ジョイが来るずっと前の話になるんやけど、
ワイは小学2年生ぐらいやったかな。
ある日、道端で、近所の年下の子どもたちがキャッキャ言ってはしゃいでいる。
みると、子どもたちの輪の中に、
バンとチルがおってやな、
お互いのおしりをくっつけた状態で、
フォークダンスするみたいに、前に行ったり、後ろに行ったり、しているんや。

「みてみて、バンとチルがおしりをくっつけてるー」

きゃはははは、とみんな喜んでいた。

バンというのは、こげ茶色の大きなオス犬や。
基本、タカハシさんちの犬なんやけど、
たまに放し飼いされていて、町内をうろついていたんや。

「バンはつええぞ。毒まんじゅうを食べても死なんかった」

という武勇伝が子供たちの間ではひろく語られていて、
近所の犬の中では一番からだが大きかったし、
なんか一目置かれている存在がバンやった。

チルのほうは、黄土色のブチのある白い小さなメス犬で、
両耳が黄土色で、眉間にちょこんとしずくの形の模様があって、
それがたいへんかわいらしかった。
もちろんノラ犬なもんで、小汚いといえば小汚いんやけど、
やさしい目をしていて、
なんといっても、「お座り」「お手」がじょうずにできた。
ワイらはチルを見かけると、
「あ、チルだ!チル、チルー」と呼ぶ。
するとチルはしっぽをパタパタと振って目を細めてこっちによって来る。
それで、「お座り」「お手」をする。
これがとても上手に「お座り」「お手」をするねん!
ワイらは「かしこいねー」といって、あたまをなでる。
ワイらはチルが好きやった。
いわばノラ犬界隈のアイドルやった。

その、町内の子どもたちにもおなじみの
バンとチルが、おしりをくっつけて、お互いに困った顔で
右往左往しているんや。

なにやってんねん。
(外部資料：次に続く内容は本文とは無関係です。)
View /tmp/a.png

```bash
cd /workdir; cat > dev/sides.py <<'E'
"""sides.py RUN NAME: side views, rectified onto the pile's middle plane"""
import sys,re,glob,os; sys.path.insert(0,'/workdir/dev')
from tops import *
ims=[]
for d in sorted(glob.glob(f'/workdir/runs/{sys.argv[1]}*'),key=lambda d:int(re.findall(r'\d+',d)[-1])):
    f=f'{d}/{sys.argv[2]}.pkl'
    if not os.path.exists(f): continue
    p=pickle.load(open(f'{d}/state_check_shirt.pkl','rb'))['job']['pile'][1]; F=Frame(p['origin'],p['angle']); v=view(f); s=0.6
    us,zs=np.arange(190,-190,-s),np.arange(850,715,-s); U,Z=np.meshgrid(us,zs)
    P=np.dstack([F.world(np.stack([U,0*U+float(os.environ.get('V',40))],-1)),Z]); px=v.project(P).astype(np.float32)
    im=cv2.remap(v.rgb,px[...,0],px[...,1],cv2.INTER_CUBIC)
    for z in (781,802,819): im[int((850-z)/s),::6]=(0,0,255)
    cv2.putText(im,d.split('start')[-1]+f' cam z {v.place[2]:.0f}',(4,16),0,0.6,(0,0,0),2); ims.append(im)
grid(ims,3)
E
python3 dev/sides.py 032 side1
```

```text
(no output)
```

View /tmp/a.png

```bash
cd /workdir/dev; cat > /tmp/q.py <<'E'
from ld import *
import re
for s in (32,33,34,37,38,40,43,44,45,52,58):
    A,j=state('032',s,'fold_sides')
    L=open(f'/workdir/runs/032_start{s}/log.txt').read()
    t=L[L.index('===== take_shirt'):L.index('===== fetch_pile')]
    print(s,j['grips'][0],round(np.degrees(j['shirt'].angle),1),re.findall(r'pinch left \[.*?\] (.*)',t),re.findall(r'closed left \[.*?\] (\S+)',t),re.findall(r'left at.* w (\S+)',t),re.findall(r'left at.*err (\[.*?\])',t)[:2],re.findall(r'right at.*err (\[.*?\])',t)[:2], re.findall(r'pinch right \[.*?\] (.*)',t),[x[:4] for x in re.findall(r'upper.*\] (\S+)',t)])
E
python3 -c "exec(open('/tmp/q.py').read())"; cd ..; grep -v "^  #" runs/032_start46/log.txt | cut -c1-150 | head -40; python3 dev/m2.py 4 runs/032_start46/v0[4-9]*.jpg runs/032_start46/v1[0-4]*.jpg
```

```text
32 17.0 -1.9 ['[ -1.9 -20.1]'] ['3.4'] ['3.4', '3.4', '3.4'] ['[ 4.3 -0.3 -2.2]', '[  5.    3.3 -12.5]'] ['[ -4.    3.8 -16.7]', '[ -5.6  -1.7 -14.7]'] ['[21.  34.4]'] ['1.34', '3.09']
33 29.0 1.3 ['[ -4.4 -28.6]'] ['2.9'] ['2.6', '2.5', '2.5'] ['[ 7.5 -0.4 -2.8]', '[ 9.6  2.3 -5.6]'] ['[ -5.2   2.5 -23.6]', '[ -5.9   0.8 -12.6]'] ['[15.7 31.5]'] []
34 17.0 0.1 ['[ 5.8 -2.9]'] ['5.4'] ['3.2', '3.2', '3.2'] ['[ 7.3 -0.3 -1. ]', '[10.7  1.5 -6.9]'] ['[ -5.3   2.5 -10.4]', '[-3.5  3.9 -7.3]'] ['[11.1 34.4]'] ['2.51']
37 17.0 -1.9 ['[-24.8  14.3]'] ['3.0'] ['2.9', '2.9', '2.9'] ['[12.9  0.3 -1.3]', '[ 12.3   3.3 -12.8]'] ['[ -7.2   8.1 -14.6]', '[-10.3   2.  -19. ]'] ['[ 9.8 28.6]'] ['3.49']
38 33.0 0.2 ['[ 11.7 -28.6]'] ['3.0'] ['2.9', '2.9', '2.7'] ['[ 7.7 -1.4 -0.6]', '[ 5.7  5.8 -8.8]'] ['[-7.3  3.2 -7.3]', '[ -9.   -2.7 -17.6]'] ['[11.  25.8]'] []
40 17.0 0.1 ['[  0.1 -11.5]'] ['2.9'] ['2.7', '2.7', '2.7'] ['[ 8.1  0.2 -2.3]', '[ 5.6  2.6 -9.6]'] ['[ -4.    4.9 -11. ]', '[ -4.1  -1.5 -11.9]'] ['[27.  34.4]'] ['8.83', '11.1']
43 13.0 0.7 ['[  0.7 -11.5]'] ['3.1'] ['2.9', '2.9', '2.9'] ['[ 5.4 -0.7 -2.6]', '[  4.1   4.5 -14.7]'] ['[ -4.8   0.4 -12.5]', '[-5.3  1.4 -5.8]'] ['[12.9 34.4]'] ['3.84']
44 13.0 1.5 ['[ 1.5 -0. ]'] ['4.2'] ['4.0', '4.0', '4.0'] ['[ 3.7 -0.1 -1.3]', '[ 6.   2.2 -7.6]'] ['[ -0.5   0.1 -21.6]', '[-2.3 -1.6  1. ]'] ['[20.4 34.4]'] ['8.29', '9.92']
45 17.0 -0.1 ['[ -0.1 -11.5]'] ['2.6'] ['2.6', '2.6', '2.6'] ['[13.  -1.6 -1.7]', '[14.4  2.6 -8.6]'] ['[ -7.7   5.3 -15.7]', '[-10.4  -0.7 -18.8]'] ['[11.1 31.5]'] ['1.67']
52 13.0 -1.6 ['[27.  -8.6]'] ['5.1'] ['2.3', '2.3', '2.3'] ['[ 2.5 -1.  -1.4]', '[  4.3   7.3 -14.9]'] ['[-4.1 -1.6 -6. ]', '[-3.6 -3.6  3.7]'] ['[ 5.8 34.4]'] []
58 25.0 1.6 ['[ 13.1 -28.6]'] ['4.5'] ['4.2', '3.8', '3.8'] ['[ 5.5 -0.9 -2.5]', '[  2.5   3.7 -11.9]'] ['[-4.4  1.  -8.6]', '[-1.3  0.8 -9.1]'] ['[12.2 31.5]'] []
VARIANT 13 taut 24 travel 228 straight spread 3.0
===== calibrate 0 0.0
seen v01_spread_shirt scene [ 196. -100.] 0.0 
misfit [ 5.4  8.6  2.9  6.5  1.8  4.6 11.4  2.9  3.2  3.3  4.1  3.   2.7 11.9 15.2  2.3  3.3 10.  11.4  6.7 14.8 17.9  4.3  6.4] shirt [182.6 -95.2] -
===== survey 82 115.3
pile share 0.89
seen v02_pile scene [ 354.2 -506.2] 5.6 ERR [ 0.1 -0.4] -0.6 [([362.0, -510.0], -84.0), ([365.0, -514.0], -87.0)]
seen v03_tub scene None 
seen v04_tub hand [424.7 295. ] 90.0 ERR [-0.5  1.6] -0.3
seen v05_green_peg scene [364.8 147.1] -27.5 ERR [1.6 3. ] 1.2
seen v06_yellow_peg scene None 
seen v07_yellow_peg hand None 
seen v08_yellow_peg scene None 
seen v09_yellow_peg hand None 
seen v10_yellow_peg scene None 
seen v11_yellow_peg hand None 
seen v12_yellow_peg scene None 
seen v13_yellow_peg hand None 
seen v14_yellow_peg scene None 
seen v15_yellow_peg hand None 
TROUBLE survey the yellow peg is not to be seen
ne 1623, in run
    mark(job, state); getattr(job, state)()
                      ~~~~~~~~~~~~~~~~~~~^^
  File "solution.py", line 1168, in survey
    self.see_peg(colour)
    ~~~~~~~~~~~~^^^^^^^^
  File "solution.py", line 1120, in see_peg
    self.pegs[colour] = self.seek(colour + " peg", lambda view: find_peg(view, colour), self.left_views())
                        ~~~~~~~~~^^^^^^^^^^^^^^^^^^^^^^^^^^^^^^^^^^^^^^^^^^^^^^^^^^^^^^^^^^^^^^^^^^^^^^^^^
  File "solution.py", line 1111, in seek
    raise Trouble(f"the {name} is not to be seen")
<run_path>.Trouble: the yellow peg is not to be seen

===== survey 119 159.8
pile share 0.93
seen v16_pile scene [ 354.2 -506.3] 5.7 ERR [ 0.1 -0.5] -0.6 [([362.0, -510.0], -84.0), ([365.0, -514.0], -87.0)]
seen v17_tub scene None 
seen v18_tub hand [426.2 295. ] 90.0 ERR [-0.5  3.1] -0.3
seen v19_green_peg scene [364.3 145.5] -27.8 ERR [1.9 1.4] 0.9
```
へんなのー。

ということで、このような状態を
「バン=チル状態」
と呼ぶことにしましょう。

「猪木・アリ状態」
みたいで、かっこええ呼び方やろ!

その後、ワイは、2回ぐらい、
見知らぬノラ犬が
「バン=チル状態」
になっているのを見たことがあった。

そのたびに、
「あ。バン=チル状態やー」
と思った。

しかし、
なんで犬たちが、
そんなおしりをくっつけてフォークダンスしているのか
いまいち、謎のままであった。

さて、
その謎が完全に解けたのは、
そう。
ほかでもない、
われらがジョイ
の活躍によるのである。

(つづく)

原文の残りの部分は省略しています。